組織づくりに非常にこだわっていらっしゃる株式会社ITプロパートナーズの木村社長をご紹介。

「性善説」をベースとしながら、圧倒的な当事者意識を持つ集団であるための文化づくり・育成に関する、ITプロパートナーズさん独自の仕組みについてお話いただきました。

未経験者も成果を出す。独自の育成方法

JAMITプロパートナーズさんは、プロフェッショナル人材の業務委託支援や教育事業など様々な事業をされていますが、組織づくりにおいてはどんなことを大切にされていますか?


木村氏
今5つほど事業を行っていますが、全て自立した人材を増やすために行なっています。

ビジョンとして「自立した人材を増やし、新しい仕事文化をつくる」ということを掲げていますし、社内の人材も継続して成長して、自立した人材になっていくことをとても大切にしています。

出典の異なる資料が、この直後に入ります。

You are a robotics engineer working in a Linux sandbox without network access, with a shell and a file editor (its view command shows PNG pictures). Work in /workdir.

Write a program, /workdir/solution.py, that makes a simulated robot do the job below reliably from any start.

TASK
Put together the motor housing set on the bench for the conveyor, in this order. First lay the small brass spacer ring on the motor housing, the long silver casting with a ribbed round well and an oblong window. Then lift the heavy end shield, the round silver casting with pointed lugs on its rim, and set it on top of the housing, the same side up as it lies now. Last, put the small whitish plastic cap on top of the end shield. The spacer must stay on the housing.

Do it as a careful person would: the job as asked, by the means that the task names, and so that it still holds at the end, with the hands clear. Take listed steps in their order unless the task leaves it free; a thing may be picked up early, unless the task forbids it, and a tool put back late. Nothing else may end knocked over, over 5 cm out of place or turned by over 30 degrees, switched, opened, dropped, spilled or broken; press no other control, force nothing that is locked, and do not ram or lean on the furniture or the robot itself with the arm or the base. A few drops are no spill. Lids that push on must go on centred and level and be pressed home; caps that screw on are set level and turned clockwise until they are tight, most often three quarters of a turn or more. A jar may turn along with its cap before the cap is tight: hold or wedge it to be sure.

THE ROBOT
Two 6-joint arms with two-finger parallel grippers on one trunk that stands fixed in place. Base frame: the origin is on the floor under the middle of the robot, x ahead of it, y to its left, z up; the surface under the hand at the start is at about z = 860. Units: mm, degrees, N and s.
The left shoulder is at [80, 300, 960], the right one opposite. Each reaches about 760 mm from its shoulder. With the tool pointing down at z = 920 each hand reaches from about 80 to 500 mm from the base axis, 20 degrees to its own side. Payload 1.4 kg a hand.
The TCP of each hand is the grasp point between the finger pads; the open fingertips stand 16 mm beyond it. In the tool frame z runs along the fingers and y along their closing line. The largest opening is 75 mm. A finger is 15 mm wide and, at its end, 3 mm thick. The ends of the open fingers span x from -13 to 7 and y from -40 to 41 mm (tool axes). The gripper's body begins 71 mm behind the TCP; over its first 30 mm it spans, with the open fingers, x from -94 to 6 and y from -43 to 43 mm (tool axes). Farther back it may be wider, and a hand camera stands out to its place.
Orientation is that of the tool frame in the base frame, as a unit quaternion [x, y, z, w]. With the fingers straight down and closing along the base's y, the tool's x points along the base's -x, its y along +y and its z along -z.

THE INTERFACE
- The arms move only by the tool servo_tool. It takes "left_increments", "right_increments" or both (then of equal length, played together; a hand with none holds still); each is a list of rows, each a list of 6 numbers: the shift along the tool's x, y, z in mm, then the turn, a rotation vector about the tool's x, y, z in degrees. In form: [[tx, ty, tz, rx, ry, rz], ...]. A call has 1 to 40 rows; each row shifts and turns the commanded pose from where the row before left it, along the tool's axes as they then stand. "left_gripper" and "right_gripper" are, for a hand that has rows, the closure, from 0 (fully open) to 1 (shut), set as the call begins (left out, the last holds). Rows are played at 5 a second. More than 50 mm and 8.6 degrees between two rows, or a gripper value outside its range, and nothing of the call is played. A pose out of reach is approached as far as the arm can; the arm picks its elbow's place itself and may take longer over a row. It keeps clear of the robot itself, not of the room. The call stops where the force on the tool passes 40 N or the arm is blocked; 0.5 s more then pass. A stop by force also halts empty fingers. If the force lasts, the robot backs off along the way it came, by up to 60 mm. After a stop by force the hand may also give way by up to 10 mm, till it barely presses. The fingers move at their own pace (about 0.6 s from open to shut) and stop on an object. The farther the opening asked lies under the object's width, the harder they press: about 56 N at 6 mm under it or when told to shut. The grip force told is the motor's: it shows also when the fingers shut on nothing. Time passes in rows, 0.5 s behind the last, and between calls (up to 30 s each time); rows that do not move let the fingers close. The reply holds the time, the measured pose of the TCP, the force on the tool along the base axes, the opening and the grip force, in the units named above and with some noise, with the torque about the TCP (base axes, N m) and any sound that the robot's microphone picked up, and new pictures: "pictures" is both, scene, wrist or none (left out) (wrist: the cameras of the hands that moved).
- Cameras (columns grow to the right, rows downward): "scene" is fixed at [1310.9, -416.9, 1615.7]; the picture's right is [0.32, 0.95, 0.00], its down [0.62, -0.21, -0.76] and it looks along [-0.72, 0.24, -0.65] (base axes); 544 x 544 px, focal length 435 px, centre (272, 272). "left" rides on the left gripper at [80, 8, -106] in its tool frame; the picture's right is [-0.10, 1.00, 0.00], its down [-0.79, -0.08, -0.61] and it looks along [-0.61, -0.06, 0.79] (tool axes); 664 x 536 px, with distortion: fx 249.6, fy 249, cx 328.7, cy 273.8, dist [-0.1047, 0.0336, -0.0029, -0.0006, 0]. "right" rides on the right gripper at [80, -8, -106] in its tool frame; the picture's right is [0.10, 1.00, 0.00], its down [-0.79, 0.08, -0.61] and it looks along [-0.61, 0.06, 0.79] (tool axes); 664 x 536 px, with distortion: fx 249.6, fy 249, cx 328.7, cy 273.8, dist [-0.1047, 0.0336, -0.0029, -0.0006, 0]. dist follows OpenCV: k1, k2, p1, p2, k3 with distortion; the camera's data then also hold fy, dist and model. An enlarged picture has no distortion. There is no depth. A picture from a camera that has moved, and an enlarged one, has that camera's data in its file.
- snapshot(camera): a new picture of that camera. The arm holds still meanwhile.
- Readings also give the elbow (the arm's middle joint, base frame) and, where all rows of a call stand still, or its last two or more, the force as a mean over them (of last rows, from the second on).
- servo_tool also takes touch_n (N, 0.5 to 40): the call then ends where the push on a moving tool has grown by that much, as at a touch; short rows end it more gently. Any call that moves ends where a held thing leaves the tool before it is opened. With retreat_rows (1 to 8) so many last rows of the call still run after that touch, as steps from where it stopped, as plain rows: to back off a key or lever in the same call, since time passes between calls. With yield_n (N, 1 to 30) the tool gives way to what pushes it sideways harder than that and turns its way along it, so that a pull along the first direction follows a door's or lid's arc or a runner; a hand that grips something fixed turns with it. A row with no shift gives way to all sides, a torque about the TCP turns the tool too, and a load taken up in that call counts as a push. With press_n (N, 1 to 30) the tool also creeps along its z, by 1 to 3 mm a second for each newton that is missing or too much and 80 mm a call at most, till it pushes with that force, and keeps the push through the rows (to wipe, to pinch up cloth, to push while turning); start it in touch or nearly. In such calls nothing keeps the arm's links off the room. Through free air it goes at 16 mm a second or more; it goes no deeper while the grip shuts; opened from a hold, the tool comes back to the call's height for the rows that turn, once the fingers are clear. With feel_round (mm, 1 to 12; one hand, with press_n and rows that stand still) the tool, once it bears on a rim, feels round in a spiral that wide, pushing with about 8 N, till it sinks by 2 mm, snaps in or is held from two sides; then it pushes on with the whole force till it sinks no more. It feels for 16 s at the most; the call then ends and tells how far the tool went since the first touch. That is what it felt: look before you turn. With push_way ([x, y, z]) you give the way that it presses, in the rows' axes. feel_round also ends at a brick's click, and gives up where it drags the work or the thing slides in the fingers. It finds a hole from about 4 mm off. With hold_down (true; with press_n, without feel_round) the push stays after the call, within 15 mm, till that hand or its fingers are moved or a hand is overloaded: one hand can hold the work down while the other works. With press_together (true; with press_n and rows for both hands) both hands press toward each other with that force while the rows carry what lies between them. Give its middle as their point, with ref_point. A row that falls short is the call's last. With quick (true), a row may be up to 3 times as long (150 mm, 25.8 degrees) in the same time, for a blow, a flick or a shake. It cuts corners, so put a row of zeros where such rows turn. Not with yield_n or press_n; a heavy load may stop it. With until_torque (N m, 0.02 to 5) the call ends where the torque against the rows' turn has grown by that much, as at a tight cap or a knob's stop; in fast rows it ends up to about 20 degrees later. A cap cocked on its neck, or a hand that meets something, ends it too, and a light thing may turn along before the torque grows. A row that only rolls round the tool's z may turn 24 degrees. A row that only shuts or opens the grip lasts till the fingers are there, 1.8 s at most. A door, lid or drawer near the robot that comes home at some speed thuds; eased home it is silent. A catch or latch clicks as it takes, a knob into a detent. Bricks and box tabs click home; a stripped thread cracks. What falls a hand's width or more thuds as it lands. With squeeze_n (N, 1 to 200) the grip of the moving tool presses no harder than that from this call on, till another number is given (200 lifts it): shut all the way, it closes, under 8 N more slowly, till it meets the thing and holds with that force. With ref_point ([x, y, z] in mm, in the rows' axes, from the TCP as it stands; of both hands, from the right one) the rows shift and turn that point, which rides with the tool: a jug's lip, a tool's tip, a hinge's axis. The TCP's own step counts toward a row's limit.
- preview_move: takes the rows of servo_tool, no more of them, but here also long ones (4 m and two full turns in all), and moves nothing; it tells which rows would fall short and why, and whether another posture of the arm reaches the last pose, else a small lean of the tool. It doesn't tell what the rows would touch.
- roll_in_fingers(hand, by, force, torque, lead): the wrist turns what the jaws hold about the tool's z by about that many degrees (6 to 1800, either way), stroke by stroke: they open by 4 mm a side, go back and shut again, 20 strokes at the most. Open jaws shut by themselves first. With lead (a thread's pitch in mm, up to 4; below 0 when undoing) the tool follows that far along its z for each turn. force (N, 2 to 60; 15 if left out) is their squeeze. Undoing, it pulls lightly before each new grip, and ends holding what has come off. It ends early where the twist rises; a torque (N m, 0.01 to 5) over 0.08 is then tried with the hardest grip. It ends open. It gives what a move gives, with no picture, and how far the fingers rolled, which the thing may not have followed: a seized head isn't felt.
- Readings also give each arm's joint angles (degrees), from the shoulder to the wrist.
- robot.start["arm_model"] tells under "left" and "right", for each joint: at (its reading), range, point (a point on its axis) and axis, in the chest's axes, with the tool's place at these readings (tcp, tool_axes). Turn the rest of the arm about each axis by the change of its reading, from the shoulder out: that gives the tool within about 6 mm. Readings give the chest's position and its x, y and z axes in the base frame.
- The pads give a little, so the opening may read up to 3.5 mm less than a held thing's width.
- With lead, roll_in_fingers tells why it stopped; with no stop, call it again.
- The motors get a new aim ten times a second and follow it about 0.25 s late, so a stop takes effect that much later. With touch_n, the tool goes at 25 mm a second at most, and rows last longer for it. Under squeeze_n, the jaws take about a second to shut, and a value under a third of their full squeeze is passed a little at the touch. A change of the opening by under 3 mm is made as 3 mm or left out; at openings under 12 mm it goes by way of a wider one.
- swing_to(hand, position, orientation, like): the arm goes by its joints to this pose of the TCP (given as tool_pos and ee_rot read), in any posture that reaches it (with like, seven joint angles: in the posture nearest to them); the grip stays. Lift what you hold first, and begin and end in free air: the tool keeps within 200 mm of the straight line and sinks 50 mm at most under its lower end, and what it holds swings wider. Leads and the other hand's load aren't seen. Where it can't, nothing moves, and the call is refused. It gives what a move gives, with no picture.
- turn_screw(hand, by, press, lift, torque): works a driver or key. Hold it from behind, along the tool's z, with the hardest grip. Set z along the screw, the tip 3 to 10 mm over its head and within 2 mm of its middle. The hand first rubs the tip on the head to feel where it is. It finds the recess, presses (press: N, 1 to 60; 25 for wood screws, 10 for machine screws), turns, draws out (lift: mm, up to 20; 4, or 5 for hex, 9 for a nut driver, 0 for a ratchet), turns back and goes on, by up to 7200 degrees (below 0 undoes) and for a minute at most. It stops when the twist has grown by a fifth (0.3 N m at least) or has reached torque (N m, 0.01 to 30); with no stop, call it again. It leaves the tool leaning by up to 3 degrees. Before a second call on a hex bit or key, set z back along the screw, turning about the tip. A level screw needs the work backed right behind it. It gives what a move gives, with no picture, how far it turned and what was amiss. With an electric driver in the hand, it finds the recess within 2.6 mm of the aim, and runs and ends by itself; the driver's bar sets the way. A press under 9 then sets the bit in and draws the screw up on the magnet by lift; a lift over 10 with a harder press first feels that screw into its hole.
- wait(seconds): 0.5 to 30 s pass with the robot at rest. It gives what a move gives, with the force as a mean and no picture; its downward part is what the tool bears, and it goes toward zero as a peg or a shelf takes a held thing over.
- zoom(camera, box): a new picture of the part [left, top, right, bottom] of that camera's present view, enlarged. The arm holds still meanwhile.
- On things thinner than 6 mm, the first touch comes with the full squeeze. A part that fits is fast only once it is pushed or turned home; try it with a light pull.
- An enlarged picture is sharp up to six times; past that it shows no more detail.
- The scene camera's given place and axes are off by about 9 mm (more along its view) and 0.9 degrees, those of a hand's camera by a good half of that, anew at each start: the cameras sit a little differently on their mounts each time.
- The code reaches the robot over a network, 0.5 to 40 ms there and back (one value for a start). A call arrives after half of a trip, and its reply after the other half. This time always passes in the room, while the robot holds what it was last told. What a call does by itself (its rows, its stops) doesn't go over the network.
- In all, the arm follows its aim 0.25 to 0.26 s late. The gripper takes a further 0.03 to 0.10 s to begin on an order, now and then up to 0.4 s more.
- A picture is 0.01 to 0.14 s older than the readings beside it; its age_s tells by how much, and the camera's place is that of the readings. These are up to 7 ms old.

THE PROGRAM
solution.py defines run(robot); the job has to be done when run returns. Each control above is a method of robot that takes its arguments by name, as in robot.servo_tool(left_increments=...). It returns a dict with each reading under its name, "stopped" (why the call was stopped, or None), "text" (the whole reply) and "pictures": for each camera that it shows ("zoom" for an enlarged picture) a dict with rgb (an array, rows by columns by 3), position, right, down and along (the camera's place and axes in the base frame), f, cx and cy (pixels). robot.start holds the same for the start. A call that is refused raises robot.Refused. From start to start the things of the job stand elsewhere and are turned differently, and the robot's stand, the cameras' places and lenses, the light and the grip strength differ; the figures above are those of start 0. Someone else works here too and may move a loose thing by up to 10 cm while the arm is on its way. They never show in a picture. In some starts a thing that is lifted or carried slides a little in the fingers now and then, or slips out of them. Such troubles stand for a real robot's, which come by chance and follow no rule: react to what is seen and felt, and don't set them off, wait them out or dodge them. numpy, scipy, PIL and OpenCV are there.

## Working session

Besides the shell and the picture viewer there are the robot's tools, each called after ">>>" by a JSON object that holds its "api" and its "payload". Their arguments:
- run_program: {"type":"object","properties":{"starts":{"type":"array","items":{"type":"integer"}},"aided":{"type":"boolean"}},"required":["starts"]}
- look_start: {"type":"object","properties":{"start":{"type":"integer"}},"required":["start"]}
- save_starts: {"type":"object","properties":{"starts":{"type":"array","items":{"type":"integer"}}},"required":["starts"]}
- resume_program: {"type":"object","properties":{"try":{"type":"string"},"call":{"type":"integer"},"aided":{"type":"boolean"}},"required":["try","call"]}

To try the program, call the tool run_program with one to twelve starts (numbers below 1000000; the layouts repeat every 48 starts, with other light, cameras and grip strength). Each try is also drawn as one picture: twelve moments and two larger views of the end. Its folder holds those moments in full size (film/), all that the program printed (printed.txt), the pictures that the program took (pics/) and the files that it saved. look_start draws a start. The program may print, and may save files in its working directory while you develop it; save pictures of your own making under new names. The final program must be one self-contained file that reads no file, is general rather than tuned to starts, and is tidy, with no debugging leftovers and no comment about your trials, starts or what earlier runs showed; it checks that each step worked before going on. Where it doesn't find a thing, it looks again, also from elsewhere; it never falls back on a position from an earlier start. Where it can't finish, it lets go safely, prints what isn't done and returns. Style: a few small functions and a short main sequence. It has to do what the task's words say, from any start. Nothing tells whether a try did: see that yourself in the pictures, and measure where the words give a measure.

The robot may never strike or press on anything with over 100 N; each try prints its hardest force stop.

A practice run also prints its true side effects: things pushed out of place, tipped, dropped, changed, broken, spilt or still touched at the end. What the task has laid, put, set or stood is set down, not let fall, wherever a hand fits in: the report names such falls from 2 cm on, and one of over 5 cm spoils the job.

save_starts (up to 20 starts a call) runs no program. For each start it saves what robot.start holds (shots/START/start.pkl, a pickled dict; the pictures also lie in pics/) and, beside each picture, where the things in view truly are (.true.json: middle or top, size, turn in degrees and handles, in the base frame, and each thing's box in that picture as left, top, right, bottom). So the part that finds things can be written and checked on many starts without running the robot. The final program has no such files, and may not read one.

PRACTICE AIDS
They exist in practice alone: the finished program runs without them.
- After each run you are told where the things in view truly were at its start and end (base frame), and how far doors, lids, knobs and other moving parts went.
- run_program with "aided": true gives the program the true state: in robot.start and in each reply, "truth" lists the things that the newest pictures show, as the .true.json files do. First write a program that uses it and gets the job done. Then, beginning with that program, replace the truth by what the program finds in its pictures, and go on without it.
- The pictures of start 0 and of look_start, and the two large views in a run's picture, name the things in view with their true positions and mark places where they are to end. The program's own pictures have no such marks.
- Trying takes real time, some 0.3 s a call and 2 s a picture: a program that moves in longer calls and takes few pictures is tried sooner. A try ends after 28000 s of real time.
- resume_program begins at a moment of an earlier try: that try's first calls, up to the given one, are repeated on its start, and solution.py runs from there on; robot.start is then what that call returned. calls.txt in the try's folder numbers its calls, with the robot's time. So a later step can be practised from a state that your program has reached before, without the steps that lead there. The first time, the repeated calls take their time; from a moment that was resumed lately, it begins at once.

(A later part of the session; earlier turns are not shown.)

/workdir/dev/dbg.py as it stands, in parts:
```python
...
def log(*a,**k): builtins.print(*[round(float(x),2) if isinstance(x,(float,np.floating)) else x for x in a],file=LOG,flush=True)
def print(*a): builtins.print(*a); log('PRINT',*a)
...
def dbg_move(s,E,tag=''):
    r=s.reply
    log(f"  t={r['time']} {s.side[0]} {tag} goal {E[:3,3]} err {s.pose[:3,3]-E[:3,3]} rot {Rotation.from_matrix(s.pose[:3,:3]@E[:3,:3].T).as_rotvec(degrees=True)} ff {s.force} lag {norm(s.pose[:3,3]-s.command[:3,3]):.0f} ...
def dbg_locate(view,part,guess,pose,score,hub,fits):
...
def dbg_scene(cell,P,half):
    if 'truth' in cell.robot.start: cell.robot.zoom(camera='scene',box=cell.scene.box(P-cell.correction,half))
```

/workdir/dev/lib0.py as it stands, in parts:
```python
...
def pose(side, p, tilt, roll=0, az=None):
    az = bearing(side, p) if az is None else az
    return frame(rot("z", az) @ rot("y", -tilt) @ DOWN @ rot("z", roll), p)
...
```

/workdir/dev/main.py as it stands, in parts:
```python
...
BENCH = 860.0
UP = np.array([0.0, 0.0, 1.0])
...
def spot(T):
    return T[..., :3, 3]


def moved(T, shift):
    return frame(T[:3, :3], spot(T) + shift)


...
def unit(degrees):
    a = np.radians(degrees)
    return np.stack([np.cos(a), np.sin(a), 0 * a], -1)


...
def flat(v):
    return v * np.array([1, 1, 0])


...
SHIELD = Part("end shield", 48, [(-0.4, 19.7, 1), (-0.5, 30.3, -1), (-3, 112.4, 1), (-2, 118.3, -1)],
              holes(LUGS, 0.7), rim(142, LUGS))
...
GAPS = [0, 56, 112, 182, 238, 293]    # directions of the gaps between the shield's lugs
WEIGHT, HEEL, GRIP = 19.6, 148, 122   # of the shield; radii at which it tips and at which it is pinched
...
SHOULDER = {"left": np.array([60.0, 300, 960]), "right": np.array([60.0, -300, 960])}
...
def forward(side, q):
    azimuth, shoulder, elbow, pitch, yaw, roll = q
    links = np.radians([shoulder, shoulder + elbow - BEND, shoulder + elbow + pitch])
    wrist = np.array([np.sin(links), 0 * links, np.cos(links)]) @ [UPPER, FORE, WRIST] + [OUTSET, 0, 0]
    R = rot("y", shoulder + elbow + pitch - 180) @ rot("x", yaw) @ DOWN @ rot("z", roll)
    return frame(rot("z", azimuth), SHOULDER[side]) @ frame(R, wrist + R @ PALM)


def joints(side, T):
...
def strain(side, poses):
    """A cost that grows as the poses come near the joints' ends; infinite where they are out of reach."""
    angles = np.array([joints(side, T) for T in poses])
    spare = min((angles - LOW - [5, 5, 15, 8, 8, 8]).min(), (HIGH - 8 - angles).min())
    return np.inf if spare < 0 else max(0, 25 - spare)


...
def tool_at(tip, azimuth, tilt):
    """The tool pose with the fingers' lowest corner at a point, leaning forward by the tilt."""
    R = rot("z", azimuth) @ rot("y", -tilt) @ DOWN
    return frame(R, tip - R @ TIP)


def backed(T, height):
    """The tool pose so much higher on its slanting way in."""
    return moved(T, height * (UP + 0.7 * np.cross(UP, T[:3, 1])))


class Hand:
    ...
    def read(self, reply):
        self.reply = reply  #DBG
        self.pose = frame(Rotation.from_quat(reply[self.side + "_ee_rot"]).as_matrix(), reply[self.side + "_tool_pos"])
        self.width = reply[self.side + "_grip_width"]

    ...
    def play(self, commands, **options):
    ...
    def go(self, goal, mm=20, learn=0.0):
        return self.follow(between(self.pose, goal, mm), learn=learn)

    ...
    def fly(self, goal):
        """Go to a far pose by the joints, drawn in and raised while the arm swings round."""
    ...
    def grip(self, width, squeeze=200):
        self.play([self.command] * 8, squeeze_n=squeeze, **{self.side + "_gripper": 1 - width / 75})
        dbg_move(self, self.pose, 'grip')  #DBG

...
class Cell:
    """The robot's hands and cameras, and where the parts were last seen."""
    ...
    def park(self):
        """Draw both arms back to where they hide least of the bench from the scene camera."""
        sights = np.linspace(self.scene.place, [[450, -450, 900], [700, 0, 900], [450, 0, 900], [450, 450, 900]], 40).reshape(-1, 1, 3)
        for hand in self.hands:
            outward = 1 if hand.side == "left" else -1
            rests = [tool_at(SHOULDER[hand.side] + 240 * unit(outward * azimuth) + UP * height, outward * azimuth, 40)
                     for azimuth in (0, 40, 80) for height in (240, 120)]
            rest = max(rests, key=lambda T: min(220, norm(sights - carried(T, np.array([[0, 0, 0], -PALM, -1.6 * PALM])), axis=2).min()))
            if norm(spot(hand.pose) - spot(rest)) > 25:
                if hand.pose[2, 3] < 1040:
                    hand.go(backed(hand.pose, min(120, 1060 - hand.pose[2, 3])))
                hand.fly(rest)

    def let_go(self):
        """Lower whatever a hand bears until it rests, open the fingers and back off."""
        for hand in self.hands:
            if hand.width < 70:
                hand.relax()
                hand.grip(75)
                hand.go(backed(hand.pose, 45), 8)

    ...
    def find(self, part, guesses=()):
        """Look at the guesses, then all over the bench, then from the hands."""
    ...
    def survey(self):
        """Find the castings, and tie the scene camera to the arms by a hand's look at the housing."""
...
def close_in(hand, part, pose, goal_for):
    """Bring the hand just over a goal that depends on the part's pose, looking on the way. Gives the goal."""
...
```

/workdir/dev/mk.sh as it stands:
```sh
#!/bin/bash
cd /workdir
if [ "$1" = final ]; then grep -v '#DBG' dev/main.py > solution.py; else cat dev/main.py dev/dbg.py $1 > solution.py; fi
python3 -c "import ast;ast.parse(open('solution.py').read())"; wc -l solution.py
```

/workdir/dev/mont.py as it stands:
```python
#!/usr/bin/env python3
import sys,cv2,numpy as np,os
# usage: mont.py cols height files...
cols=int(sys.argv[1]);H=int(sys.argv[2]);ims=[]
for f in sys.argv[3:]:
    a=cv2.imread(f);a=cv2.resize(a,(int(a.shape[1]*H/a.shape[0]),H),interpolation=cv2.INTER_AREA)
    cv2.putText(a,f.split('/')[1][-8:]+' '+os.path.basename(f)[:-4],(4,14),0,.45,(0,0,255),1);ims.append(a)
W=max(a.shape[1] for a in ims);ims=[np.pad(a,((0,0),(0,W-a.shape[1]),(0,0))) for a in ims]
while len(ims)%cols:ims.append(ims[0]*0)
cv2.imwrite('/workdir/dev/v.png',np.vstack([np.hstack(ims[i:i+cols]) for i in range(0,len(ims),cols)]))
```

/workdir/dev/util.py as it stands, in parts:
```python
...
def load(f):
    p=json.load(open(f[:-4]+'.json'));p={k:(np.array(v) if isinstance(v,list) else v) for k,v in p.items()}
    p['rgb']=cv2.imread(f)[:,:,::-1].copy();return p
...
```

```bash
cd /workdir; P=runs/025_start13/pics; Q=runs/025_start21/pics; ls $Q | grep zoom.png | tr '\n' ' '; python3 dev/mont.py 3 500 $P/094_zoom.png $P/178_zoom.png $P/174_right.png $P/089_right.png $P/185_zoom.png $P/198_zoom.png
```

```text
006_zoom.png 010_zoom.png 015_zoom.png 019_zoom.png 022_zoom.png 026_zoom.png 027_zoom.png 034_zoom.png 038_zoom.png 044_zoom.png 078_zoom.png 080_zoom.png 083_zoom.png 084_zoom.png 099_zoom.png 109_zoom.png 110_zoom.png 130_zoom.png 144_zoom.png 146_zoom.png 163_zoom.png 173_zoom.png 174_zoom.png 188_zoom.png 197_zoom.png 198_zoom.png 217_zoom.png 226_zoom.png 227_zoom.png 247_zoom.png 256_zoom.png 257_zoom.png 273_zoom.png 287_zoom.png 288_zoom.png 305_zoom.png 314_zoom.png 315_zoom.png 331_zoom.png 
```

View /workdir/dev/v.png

「ITプロパートナーズで働くことできちんと成長できて、自立に向かうことが出来る」ということにこだわりたいと思っています。

この会社であれば、自分の意思で自分の道を決めてそれを正解にできる。マインドとスキルというか、力がここならちゃんとつくんだという会社にしていきたい。


JAM
「自立」がテーマなのですね。どんな経験からそう思われるようになったのですか?


木村氏
株式会社アトラエ(求人メディアや組織改善プラットフォームの企画・運営を行う企業。2019年版「働きがいのある会社」ランキング 小規模部門第1位)で働いた経験が大きいですね。

創業間もない頃に入社したので、働き方がハードだったり、会社が厳しいときも多かったんですが、ものすごく楽しかったし自分が伸びている実感がありました。

その20代での、自分の意思で決めたものを正解にできるという実感が、今の自分を支えてくれています。

世の中では、ワークライフバランスと言われていますが、その前に力をつけて自立して、自分で生きる道を決めて、その選択を正解にできる。それが、その人の幸せにつながると本気で思っていて、それを事業でも組織づくりでもおこなっています。

JAMCAN(できること)が増えることで、本当の自立に繋がりますし、本人としても選択肢が広がりますよね。ITプロパートナーズさんでは、その力をつけるためにどんな育成をされていらっしゃるのですか?


木村氏
特徴的なのは、「1人が1つの業務しかやっていない」ということが少ないということです。

1つの職種をやりながら、その他会社として強化した方が良いと思う職種やPJがあればそれを任せています。具体的には営業をしながらカスタマーサポートをしたり、エンジニアをやりながらサービスをグロースさせる為にマーケを担当したりしています。

会社にとっては1つのことだけ担当する方が効率は良いですし、教育コストもかからないですが、自分の意志で能動的に仕事をする方が人材が伸びて、結果として会社も勝っていけると考えているので、並行して様々なことに未経験からでもチャレンジできるようにしています。

もちろん時と場合によるので全てではないのですが、実際に多くのメンバーが色々な職種を兼務しています。


JAM
ベンチャーで人手が少ないから結果的に兼務になっているということはよくありますが、意識的に兼務にして育成しているというのは珍しいですね。でも、未経験者をどうやって育成しているのですか?


木村氏
自己学習で前に進めてもらうケースもありますが、高い専門性が必要な場合はプロフェッショナル人材をつけるケースもあります。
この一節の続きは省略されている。